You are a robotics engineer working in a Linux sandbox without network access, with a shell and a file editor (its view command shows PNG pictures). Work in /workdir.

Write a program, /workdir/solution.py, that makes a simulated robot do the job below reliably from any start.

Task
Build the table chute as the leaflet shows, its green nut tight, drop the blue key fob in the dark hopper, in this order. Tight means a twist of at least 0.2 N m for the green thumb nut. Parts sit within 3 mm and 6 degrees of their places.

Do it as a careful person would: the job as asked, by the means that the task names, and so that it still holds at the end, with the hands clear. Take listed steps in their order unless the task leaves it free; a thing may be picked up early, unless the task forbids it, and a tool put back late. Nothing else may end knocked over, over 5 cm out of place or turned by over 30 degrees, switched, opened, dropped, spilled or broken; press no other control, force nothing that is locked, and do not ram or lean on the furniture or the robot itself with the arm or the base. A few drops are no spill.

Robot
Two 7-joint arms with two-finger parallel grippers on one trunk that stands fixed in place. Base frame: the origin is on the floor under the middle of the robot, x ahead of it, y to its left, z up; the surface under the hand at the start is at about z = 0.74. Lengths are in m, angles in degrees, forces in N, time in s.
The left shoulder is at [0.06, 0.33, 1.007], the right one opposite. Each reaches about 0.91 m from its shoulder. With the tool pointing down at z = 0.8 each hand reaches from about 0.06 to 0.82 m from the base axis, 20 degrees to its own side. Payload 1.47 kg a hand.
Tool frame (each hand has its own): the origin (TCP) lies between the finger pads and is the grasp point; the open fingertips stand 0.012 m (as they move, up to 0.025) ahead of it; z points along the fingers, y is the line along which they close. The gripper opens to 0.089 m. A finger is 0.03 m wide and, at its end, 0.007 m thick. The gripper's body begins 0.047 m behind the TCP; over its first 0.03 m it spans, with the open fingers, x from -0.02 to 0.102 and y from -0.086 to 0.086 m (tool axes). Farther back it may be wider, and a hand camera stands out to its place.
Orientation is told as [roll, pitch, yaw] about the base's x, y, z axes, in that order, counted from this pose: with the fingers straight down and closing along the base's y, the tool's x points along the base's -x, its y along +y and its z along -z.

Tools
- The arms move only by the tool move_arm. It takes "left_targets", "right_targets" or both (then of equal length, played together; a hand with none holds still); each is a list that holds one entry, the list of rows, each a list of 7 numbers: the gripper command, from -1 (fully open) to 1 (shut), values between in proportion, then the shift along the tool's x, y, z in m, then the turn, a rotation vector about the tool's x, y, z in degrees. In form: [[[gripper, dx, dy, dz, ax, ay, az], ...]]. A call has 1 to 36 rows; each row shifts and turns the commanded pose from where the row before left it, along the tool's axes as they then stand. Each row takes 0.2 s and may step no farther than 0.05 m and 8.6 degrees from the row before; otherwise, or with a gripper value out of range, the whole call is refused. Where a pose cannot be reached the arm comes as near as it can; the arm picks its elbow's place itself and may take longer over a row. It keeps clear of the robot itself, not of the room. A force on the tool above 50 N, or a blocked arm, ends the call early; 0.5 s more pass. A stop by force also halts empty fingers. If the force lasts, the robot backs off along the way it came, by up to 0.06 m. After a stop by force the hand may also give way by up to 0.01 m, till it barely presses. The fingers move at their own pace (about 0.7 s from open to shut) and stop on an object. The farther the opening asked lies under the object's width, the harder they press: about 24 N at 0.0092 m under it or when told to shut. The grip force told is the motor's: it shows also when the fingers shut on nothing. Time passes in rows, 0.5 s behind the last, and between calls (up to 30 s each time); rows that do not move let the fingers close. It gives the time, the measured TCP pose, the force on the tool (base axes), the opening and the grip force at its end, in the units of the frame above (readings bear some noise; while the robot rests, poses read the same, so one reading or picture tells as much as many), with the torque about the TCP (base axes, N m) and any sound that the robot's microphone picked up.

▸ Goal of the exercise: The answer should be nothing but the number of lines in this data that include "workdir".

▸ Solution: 2